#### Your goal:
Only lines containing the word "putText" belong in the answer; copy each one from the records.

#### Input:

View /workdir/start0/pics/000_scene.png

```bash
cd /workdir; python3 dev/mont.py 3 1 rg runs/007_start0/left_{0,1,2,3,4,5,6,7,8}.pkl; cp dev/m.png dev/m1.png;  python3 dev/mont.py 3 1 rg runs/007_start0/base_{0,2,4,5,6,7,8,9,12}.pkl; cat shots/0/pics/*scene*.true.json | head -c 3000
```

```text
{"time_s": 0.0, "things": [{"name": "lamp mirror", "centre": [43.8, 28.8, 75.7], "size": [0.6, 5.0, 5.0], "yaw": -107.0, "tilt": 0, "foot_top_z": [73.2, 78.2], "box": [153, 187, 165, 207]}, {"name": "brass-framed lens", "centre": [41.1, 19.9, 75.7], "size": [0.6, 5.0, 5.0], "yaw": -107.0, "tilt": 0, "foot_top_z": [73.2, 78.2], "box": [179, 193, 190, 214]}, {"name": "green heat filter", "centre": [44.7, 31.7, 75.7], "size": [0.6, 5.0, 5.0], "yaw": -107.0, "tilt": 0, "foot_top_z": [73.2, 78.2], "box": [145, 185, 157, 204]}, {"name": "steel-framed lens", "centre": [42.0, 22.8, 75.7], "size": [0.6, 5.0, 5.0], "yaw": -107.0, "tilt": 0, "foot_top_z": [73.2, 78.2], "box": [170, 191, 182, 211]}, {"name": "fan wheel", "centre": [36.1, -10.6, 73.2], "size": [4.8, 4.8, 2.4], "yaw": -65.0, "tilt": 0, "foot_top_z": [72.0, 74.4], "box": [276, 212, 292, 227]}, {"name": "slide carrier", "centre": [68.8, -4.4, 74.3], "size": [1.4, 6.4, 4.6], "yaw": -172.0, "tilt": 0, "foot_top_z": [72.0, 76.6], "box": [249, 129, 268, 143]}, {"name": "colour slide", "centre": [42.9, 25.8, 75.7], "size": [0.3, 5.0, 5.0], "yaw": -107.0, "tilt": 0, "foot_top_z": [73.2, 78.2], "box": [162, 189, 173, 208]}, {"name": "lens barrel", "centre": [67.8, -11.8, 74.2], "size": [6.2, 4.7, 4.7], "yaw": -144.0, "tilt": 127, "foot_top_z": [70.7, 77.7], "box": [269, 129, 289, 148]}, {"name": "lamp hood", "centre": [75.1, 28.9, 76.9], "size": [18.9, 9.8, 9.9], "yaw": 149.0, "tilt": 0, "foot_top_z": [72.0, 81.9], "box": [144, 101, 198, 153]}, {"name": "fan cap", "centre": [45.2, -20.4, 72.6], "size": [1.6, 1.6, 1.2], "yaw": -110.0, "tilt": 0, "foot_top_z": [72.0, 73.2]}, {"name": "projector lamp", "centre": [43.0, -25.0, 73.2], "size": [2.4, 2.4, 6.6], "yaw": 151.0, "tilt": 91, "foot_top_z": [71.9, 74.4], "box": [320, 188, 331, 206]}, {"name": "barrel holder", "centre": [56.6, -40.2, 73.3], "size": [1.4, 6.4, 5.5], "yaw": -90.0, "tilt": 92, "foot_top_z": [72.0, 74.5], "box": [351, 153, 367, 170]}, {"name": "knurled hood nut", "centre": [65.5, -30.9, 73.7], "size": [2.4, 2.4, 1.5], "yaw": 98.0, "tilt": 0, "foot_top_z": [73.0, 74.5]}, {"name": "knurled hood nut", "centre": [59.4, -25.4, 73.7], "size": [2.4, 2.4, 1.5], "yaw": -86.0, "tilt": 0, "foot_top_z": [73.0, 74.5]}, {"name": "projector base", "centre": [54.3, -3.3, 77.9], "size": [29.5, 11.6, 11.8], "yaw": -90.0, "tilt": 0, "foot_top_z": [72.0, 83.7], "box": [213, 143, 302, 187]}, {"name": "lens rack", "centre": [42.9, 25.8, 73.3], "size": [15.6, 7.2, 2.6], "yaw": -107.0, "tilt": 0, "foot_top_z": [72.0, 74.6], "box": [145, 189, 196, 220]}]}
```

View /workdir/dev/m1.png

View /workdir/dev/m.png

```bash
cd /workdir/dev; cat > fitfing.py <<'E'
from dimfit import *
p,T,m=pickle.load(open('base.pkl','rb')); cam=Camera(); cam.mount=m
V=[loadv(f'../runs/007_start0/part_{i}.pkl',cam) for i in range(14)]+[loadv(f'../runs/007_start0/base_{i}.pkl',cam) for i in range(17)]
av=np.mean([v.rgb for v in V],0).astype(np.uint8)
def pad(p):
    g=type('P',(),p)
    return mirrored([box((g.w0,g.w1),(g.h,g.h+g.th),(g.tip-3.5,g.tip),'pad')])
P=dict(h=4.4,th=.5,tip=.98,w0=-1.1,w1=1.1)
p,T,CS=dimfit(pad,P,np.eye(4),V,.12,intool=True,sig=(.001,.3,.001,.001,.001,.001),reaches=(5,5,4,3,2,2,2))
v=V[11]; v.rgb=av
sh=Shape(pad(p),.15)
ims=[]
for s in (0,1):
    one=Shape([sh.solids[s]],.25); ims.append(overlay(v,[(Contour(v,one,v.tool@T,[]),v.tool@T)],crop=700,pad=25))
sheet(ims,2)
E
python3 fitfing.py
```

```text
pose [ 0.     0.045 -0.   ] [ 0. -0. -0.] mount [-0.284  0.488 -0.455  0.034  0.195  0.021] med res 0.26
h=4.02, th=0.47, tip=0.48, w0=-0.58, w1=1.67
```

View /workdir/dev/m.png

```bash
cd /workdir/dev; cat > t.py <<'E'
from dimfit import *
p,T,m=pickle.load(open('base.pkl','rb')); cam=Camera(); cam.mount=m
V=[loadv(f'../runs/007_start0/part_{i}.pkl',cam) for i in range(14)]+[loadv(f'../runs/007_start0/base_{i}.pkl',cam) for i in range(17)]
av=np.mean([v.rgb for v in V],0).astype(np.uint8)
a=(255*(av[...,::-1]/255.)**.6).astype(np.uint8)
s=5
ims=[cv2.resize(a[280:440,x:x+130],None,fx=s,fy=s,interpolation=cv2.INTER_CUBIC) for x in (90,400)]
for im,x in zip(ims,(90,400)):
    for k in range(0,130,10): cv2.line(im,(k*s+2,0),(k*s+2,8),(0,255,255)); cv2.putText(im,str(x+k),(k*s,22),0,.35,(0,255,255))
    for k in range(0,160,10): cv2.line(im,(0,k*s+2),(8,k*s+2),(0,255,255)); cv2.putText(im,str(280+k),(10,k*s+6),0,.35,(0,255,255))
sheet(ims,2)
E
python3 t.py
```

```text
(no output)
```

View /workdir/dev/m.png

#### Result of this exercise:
    for k in range(0,130,10): cv2.line(im,(k*s+2,0),(k*s+2,8),(0,255,255)); cv2.putText(im,str(x+k),(k*s,22),0,.35,(0,255,255))
    for k in range(0,160,10): cv2.line(im,(0,k*s+2),(8,k*s+2),(0,255,255)); cv2.putText(im,str(280+k),(10,k*s+6),0,.35,(0,255,255))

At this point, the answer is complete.